Jubilee grinned, then sobered. "This part of the history of the X-Men is very sad, very touching, and very serious, as it includes such sections as the Mutant Massacre and the Fall of the Mutants. Because of this it behooves us to observe a moment of silence."

The audience bowed their heads.

"Before we destroy it totally. We had intended on leaving these parts out, but as they're kind of important, we decided we had to leave them in. So we... edited them a little."

"Oh boy..." said Scott.

"Okay, this was a period in which several villains introduced themselves to the X-Men and then wouldn't go away again no matter _how_ many times they got trashed. I mean, you'd think that after losing for the fourth time they'd get the hint? I mean, so okay, they got the odd victory now and again, but really, like they ever had a chance against the X-Men. Though how you guys ever
managed without me I don't know. Sometimes I wonder how you manage to get your shoelaces tied in the mornings..."

"Jubilee." Skin called from behind the curtain.

"What?"

"Wasn't there something we were doing before you got onto this monologue."

Jubilee considered. "Oh yeah! The mutant massacre!
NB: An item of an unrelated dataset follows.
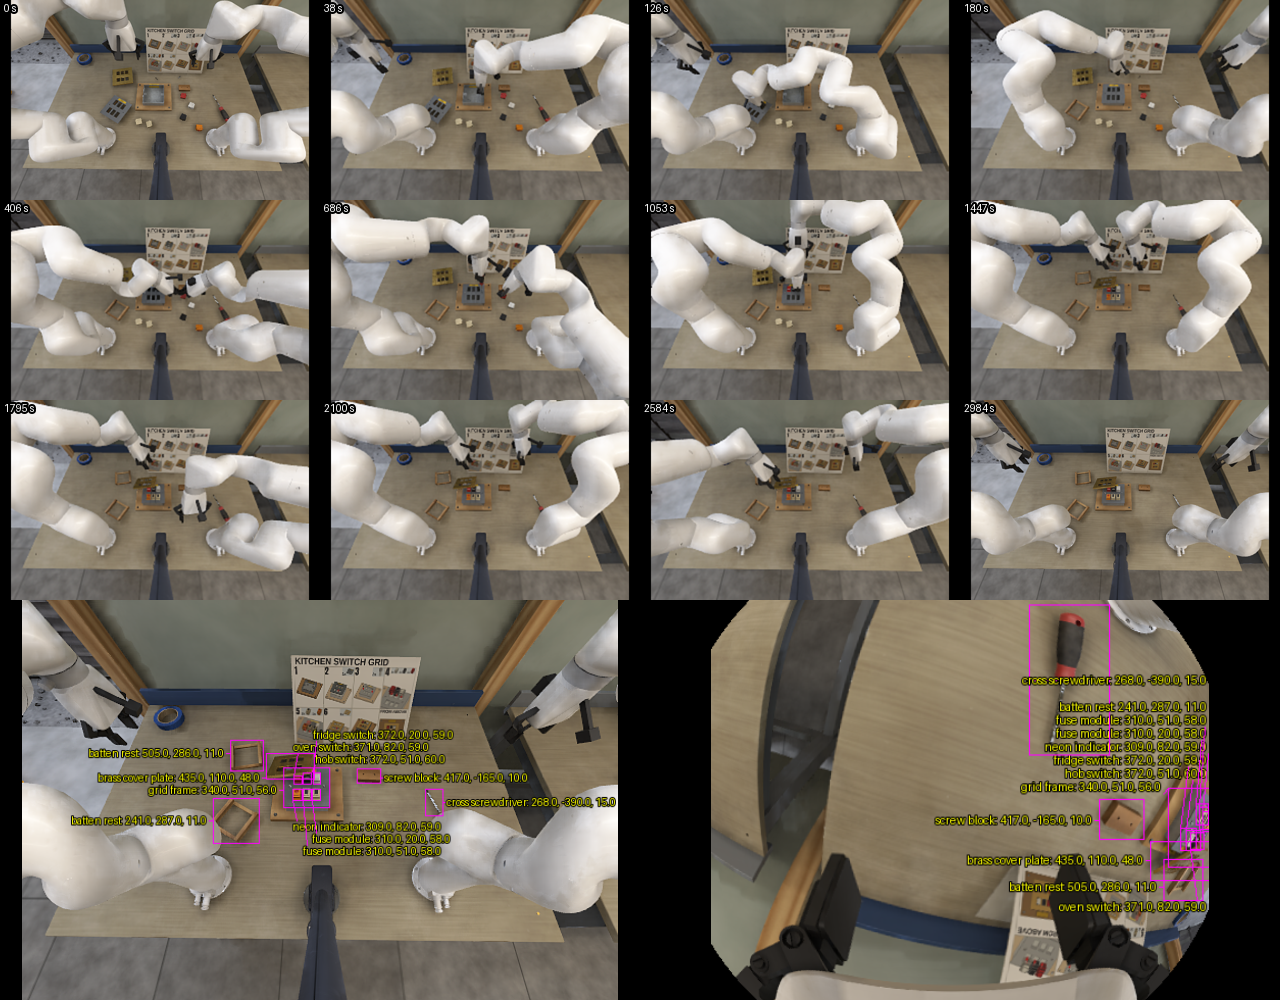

Sorry bout that."

"No problem," replied Elizabeth dryly. "We used the time to make sure our shoelaces were tied."

"Have I ever told you how much I admire you Betsy?"

"No."

"There's a reason for that you know. Anyway, one of the few times the bad guys ever got anything remotely resembling a victory, was when they ganged up on the Morlocks, a misfit group of mutants who lived in the underground sewers."
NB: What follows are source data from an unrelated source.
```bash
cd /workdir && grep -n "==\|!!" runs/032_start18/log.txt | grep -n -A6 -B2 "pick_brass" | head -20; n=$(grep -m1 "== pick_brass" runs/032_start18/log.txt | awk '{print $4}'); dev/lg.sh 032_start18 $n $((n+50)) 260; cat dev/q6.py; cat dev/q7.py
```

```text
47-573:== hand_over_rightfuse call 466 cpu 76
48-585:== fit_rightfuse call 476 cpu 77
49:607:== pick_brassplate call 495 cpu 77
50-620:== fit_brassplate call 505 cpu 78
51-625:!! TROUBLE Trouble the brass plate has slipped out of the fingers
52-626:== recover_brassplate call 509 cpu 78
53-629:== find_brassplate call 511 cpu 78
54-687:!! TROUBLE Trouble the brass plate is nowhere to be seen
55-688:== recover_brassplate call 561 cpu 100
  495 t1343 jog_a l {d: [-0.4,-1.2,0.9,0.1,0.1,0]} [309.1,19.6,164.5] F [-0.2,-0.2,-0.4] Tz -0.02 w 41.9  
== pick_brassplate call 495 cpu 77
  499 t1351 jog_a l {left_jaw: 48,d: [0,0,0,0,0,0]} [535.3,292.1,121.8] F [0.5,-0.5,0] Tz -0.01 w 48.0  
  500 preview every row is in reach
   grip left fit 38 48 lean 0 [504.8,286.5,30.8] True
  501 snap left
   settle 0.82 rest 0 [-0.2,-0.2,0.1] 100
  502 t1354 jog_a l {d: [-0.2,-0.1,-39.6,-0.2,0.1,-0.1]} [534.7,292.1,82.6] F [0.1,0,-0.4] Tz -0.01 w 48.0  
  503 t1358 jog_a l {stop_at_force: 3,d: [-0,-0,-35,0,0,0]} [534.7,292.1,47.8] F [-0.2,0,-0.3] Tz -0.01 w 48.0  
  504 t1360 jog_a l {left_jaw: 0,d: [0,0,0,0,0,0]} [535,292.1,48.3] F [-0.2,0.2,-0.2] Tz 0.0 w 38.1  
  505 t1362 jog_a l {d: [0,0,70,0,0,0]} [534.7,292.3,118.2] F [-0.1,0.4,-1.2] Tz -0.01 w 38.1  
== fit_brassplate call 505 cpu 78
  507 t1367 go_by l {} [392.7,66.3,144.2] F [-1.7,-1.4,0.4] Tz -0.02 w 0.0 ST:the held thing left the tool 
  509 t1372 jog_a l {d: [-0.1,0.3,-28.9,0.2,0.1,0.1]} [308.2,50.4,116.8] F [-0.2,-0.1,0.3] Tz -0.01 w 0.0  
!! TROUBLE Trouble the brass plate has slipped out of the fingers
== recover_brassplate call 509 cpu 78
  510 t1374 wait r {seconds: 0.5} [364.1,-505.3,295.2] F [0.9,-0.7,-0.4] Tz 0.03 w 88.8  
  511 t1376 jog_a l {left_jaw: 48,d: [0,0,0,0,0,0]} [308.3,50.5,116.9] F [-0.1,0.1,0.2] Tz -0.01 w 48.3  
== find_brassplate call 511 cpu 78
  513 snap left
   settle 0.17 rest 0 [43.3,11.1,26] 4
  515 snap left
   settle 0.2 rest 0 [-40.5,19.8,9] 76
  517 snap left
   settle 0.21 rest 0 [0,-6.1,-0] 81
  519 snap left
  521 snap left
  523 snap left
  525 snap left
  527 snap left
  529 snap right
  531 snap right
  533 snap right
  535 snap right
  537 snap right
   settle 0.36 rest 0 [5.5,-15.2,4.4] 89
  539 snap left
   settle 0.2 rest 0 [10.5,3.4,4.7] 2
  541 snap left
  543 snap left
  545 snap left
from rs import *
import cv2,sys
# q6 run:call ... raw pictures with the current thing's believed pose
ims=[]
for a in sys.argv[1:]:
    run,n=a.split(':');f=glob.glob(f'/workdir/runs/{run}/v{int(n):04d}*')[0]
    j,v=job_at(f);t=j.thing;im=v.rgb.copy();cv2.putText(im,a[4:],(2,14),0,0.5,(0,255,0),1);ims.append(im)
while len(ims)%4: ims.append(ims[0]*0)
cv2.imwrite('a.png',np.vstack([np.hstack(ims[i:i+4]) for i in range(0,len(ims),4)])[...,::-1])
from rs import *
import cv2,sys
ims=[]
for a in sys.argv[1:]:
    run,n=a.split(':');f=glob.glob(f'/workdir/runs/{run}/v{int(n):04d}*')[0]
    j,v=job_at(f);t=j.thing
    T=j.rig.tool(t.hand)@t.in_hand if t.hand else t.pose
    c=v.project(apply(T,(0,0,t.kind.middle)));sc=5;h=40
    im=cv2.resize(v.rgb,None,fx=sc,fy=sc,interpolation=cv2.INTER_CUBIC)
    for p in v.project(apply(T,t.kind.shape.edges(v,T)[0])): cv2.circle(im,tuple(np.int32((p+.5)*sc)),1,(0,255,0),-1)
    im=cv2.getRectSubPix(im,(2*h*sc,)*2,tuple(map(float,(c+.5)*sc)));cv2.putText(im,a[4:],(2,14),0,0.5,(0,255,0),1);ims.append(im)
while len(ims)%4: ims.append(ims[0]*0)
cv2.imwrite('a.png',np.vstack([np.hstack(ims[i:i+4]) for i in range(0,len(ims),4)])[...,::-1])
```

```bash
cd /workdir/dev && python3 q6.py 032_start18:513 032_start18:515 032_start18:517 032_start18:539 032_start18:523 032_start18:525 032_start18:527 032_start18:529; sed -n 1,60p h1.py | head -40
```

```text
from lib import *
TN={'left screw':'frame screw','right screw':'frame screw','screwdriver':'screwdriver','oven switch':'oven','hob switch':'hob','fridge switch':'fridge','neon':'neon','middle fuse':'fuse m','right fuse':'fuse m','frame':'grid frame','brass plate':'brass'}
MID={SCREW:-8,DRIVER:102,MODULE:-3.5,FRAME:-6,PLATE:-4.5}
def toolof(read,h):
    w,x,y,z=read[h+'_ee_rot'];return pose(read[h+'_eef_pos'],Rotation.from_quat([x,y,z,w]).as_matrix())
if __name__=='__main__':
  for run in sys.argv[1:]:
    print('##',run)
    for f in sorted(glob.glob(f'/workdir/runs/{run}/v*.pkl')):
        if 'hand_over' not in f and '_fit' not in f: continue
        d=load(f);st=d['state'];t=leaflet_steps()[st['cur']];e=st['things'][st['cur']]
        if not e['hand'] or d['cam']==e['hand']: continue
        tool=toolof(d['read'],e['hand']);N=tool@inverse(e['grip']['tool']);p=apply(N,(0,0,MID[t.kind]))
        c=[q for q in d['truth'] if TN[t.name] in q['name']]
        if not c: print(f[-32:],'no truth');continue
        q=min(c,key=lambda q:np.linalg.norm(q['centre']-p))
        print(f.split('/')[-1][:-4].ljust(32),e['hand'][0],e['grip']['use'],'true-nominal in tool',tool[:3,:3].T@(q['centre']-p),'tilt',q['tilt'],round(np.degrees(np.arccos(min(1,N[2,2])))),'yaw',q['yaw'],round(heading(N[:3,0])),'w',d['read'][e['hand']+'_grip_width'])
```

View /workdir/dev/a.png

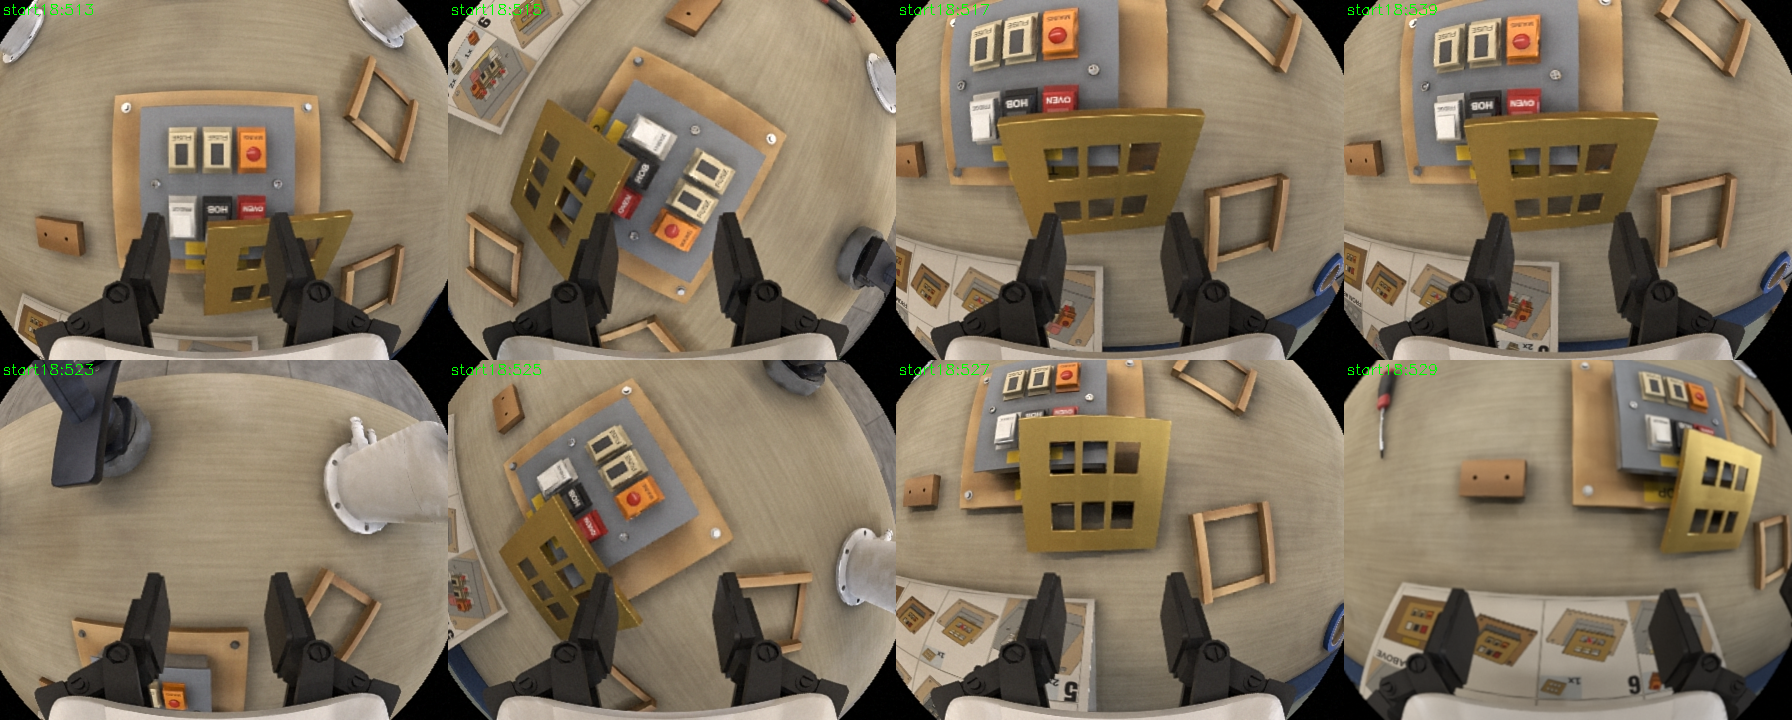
The curtain opened to reveal Artie, Leech, and Franklin, dressed in mismatched clothing. The two former Morlocks and their friend smiled at the audience.

"The X-Men had tangled with them in the past, resulting in Storm becoming their leader."

M, as Storm, stepped out and briefly hugged the trio.

"For various reasons, this group of mutants had chosen to live apart from humanity. So they hid down in the sewers." Jubilee sighed. "Unfortunately, some serious bad-asses decided to go in after them. They were mutants too, a group called the Marauders. Buncha lowlife scum for the most part. But it was at this point that Sabretooth, general bloodthirsty jerk, first made his ugly smelly
self apparent, as a member of the Marauders." Jubilee smiled slyly at the audience.

"Now, since noone here felt like dressing up as Sabretooth, we decided to settle on a more acceptable substitute. The others eventually talked me out of a burning effigy on the grounds that it wouldn't really work inside, so instead... it's pinata time!"

A pinata was lowered from the roof by Synch, as M blindfolded the younger children. There was scattered laughter as the pinata swung around, and it became apparent that it roughly resembled Sabretooth. M handed Artie a baseball bat. Images of Artie beating Sabretooth over the head with it were projected out into the audience as the excited boy got ready for his first swing.

"I don't know that this is such a good idea," murmured Scott.

"I don't think the children would harm Artie and Leech," whispered Storm back. "This harmless game might even prove
therapeutic." They sat back and watched as the pinata game began, the three younger children taking it in turns to try and burst the toy. After one try each, M looked up. "I think they need the special bat!" she called.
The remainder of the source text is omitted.